“And That’s The Way It Is…”


When you discuss television journalism, there is a Holy Duality:  Cronkite and Murrow.  These two pre-eminent inventors of television journalism, right from the beginning, are the ones that set the standard for every other talking head to come.

Walter Leland Cronkite started as an ink-stained wretch doing news and sports reporting for a series of newspapers in the US Midwest, then moved to radio as a reporter, using Walter Wilcox as his on-air handle.  This would be in the 1935 to 1937 era of history. 

Cronkite joined United Press in 1937 and was a very distinguished reporter during the Second World War, covering Operation Market-Garden, the Battle of the Bulge and even the Nuremburg War Crimes trials.  He was an actual working reporter.

Television ‘news’ in the post-war era was not much more than re-writing the newspaper copy and fifteen minutes of a talking head reading it to the audience, interspersed with commercials, usually done by the news reader.  This changed as people figured out how to incorporate pictures in the new media, then sound, then reporters with microphones, asking questions.

To understand some of it, you need some backstory:

In the beginning there were no LiveEye satellite trucks or helicopters with downlinks, feeding shaky pictures of cops chasing someone in a wife-beater undershirt over fences and through back yards. There were no iReporters emailing cell phone video clips to a news organization.

In The Day, film was the medium.  Eastman 7240 (or 7245), single system 16 mm film in a CP or an Eclair mag.  The film from breaking stories came in either by the camera man, or shipped in an “onion bag” from far away.  The film was taken immediately to the lab and as soon as it came out, about an hour later, was edited on a Steenbeck (was it 21 or 27 frames for lip flap?) and rushed to the telecine to get to air.  Total time from story to air: About three hours.

In that three hours the reporter would actually write the story, check facts and make sure that things were accurate and fair.  Tape sped things up a bit, but there was still a lag from the story to air where the reporter could actually answer those pesky questions of who, what, when, where and why.

Moments of history communicated by Walter Cronkite?  The Kennedy Assassination, The Cuban Missile Crisis, The Viet Nam War, Apollo 11, Watergate, The Iran Hostage Crisis.  You name it from 1937 onwards, and Uncle Walter was probably there and reported on it.  Lyndon Johnson, after watching Cronkite comment on the futility of the war in Viet Nam, said “If we’ve lost Cronkite, we’ve lost the war.”

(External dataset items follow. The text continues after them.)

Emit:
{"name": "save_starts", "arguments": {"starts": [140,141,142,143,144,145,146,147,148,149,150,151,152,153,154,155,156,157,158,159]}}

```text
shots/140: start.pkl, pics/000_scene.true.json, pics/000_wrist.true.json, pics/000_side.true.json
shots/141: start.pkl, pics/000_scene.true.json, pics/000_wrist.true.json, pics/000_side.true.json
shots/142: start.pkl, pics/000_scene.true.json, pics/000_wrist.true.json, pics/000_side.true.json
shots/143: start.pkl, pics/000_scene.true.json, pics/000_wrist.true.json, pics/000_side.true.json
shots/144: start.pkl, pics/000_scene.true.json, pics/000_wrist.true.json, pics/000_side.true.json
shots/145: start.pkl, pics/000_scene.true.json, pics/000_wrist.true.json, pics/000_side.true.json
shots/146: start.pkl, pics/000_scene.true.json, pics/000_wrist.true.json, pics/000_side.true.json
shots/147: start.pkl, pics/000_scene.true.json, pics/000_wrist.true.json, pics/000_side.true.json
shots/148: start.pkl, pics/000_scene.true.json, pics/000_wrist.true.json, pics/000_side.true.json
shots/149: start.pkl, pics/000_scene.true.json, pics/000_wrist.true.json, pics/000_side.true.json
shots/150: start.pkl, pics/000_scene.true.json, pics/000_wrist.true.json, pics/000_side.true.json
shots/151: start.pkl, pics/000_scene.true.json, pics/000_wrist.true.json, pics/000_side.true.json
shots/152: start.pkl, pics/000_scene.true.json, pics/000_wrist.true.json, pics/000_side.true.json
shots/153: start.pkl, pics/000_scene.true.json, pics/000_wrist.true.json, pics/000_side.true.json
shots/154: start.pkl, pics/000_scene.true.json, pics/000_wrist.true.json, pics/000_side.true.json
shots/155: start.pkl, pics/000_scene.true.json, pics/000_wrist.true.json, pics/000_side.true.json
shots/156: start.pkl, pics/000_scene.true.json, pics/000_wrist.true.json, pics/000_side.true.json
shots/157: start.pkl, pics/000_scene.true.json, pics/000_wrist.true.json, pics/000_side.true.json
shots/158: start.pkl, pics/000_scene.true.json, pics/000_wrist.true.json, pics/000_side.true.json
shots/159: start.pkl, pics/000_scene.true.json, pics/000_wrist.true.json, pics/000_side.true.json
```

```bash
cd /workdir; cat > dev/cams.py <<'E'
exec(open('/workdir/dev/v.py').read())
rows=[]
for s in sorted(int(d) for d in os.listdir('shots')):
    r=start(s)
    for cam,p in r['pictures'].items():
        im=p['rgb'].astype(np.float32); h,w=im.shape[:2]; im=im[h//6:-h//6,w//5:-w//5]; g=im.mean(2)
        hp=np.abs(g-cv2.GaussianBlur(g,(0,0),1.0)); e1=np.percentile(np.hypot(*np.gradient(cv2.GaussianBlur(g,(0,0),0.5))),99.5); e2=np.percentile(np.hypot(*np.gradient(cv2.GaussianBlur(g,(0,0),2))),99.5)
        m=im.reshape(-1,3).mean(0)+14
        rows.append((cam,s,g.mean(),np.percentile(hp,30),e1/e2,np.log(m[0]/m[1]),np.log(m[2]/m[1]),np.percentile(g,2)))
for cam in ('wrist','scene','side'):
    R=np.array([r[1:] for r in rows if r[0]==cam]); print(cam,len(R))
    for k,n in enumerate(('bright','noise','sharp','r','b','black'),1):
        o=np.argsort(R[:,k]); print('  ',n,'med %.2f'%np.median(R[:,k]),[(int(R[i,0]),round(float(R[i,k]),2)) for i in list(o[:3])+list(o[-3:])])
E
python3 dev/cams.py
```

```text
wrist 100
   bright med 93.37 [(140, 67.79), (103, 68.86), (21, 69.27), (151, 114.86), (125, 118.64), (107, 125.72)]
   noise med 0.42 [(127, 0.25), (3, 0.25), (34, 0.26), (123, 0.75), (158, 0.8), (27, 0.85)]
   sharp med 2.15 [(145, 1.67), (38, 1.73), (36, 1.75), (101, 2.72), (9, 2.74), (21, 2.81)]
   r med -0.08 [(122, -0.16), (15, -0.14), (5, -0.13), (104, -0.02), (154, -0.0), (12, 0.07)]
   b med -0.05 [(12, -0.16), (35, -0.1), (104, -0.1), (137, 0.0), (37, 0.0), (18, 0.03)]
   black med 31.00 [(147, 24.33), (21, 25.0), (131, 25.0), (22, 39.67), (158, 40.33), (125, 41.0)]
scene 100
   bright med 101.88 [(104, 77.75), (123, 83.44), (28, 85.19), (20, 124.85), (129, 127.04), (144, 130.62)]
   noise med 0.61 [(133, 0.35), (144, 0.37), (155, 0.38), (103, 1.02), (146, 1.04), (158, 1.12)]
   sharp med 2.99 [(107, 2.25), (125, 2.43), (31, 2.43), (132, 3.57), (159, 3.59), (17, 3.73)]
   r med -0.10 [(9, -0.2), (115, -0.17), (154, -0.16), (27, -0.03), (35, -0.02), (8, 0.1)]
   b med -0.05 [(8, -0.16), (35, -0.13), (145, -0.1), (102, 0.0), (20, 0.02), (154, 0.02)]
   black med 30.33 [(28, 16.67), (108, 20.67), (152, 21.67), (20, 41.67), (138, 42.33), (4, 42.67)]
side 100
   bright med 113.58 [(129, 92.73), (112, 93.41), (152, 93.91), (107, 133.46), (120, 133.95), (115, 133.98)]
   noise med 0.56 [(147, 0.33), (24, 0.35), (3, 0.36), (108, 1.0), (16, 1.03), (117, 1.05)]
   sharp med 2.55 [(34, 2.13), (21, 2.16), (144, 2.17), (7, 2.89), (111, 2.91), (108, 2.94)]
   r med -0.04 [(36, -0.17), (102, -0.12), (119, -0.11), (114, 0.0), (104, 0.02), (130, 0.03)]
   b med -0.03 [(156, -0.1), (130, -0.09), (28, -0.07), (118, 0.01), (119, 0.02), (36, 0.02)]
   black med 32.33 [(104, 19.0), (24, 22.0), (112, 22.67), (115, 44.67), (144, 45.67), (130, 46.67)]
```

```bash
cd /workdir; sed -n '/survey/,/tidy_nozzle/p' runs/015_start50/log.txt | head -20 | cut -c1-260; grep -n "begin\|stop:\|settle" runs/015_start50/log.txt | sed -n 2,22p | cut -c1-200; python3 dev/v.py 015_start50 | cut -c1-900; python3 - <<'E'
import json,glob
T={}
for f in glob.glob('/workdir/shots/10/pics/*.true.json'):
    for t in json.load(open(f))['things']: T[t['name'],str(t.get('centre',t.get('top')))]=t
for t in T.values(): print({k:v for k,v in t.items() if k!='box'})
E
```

On February 14th 1980, Cronkite retired from CBS News, handing the reins over to that young punk from the Dallas-Kennedy Assassination coverage, Dan Rather.

In “retirement” he kept very busy, doing documentaries, voice-overs, writing, sailing and occasionally commenting on the state of the world.  A little slower of course, but still with measured, reasoned commentary in that voice that could only be Walter Cronkite. 

You could take any of his clips, even off the cuff casual remarks and transcribe them as a print story:  He spoke in complete sentences, likely a result of his years as a journalist, but also the result of having a brain that worked before the lips started moving, almost unheard of these days in our overwrought media landscape.

He passed away yesterday, having almost made it to the 40th anniversary of the Apollo 11 moon landing, his historic clips making the rounds of the media again. 

There won’t be a three-hour memorial at the Staples Center, with Mariah Carey singing, as Cronkite was a reporter, not a circus act.  We won’t see Rev. Al Sharpton or Brooke Shields delivering their heartfelt commentary over his remains.  Perhaps just as well.  I would imagine Cronkite would rise from the dead and bust some heads if anyone suggested it. 

However, if you have a shred of respect for what real, fair, balanced, accurate reporting was and should now be, you’ll stop for a moment and reflect on Walter Cronkite gave to the world.  He gave us The Standard.     

And that’s the way it is. 

One response to ““And That’s The Way It Is…”

  1. The truth may lie somewhat distant from the legend. As always the question is how far.